Understanding Whistleblower or Qui Tam Cases
Many clients – and prospective clients – ask us how qui tam whistleblower cases work; how long they take; whether they are similar to other types of civil litigation; the role of the government; discovery; and other important, thoughtful questions. This guide is just an overview, and we are happy to discuss the process at greater length with you. But it is important to understand a few key things from the outset. And the most important is that being a whistleblower takes both courage and patience. It is a long process. But if you’re successful, there can be significant financial rewards.
A Few Terms
When you start to explore the possibility of being a whistleblower, you will hear certain terms used, sometimes interchangeably. The first is “whistleblower” itself. Almost anyone can be a whistleblower, but it often refers to an “insider” in a company who knows that fraudulent activities are taking place, doesn’t like what is going on, and is willing to reveal the wrong-doing. The whistleblower is also referred to as the “plaintiff” – the person bringing the legal action – and as the “relator,” who relates the fraud to the government. (And thanks to the iPhone’s autocorrect, the relator is often called a “realtor”.)

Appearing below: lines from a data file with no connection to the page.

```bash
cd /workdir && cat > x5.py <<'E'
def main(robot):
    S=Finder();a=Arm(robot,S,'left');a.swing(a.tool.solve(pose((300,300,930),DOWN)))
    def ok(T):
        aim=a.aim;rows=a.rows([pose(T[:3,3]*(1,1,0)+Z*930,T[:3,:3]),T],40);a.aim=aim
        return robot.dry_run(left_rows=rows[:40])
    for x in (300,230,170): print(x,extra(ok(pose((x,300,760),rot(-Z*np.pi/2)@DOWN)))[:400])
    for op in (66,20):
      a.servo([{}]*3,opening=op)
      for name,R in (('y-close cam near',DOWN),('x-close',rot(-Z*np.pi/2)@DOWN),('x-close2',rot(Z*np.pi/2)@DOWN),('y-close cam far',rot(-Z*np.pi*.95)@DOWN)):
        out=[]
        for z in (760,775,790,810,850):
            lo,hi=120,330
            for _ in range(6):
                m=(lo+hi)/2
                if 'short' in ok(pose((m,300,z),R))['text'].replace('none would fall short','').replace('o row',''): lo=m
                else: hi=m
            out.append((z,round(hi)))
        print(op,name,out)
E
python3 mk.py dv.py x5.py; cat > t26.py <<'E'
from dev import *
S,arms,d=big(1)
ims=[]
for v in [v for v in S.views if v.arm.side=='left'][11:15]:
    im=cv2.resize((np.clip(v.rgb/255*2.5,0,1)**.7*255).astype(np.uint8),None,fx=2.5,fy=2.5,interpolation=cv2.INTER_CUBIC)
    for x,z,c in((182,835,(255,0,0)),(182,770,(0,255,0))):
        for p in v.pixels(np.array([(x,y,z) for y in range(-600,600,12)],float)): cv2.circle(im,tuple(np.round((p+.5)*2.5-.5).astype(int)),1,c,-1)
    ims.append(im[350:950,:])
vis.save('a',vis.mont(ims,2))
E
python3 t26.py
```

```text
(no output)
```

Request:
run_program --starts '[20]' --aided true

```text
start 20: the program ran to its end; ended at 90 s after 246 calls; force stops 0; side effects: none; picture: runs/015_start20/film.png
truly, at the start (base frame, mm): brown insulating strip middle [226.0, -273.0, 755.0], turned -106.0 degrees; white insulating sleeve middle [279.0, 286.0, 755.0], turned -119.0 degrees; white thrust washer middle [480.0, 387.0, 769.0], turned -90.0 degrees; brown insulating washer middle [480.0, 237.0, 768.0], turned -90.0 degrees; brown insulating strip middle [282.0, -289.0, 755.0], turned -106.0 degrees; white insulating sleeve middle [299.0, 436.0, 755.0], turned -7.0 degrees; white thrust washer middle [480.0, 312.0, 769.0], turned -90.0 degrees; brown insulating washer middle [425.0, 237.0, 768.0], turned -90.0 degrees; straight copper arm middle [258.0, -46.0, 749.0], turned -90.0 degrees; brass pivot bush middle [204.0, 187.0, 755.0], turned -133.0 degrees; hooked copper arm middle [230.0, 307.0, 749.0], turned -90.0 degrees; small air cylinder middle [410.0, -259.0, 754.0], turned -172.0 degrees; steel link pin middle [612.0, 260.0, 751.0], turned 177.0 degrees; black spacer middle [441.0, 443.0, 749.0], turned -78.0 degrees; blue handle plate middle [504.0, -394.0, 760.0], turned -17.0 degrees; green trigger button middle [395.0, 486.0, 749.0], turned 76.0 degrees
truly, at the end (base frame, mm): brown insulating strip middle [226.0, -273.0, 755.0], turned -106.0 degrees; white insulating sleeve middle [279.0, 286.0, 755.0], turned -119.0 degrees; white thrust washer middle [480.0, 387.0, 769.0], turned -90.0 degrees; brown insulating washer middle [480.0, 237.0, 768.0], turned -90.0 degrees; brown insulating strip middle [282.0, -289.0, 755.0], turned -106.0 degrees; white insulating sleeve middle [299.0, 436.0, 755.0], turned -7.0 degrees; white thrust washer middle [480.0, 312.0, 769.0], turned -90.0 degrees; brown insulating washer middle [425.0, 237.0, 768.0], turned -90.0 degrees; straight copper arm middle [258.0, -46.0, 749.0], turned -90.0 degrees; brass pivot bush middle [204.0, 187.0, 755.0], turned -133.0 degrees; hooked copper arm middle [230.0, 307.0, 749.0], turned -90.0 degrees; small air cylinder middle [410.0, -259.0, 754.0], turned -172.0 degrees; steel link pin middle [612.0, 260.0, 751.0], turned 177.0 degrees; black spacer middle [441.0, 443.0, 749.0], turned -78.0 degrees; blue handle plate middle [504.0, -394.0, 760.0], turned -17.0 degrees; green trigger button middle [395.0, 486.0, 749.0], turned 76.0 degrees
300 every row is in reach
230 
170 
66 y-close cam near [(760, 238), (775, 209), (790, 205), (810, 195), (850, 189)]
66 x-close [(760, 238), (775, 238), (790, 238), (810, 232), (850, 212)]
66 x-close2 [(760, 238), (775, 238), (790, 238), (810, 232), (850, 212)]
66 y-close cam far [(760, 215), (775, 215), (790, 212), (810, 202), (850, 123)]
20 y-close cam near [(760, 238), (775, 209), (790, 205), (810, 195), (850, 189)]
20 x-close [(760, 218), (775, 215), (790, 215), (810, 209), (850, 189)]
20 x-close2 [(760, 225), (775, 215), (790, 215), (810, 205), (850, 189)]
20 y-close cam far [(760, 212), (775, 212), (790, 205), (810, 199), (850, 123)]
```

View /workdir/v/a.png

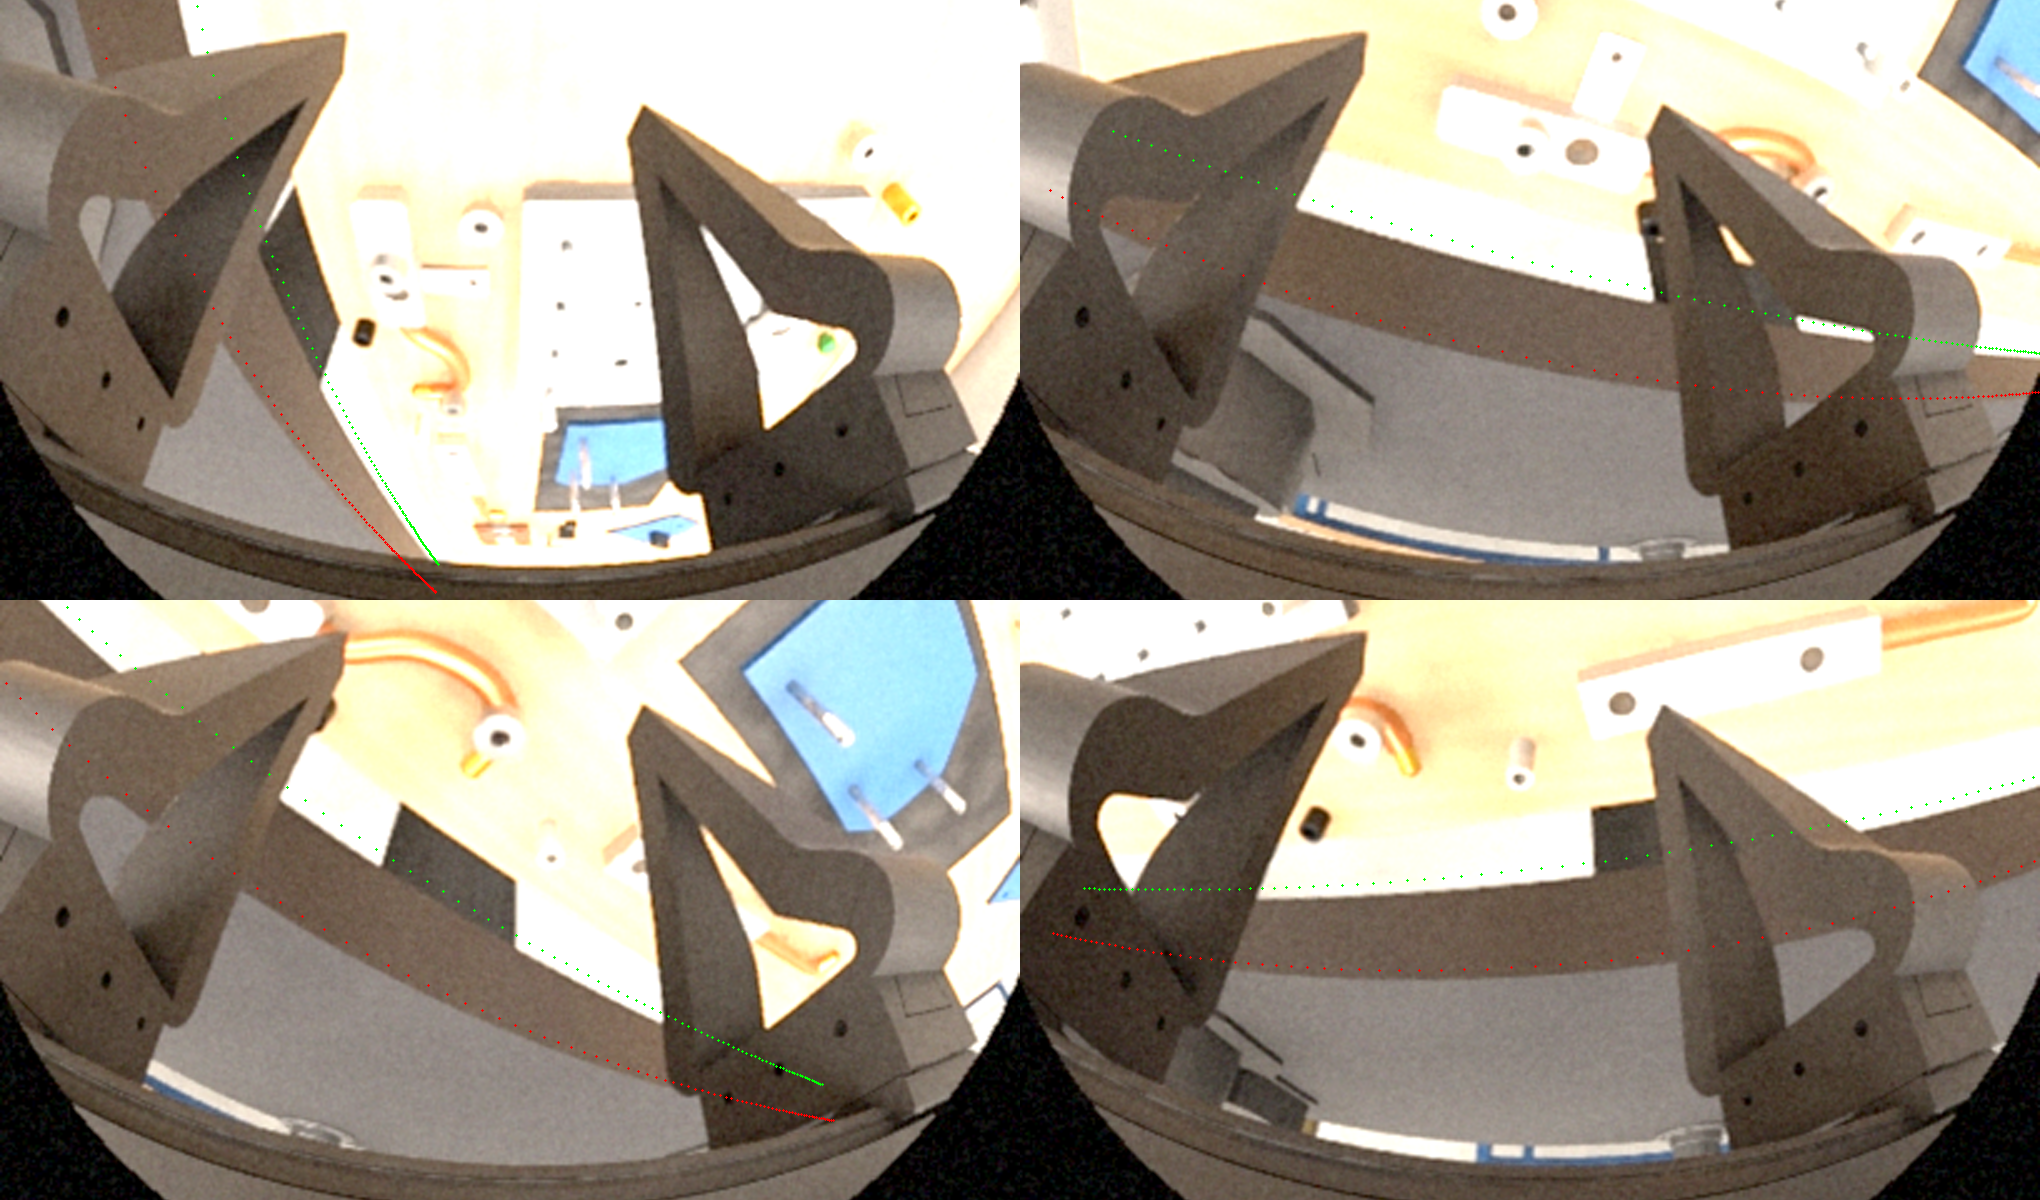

The type of legal action – and it is a civil lawsuit – is known as a “qui tam” case. That is a short version of a Latin phrase meaning “who sues on behalf of the king.” Technically, the whistleblower is bringing this legal action on behalf of the government which has been defrauded of money. (In medieval England, such actions were brought on behalf of the king.) Lastly, you will hear the term “false claims act.” There is a federal False Claims Act, dating from 1863, under which cases are brought when federal money is at stake. And there are almost identical laws in many states.
Consultation meetings with an attorney
Most potential whistleblowers want to talk with an attorney before deciding whether to pursue a qui tam case. That is a wise decision. Within 24 hours of your contacting us – whether by phone, WhatsApp, email, the form on our website, or any other means, we’ll respond and set up a meeting in-person or by Zoom. That conversation is confidential, free, and protected by the attorney-client privilege. During this meeting, we’ll listen carefully and gather details about your potential case. It is an opportunity for you to tell your story; and for us to ask you to elaborate on what evidence you have of the alleged fraud. Our attorneys will assess the strength of your case and guide you through the legal process.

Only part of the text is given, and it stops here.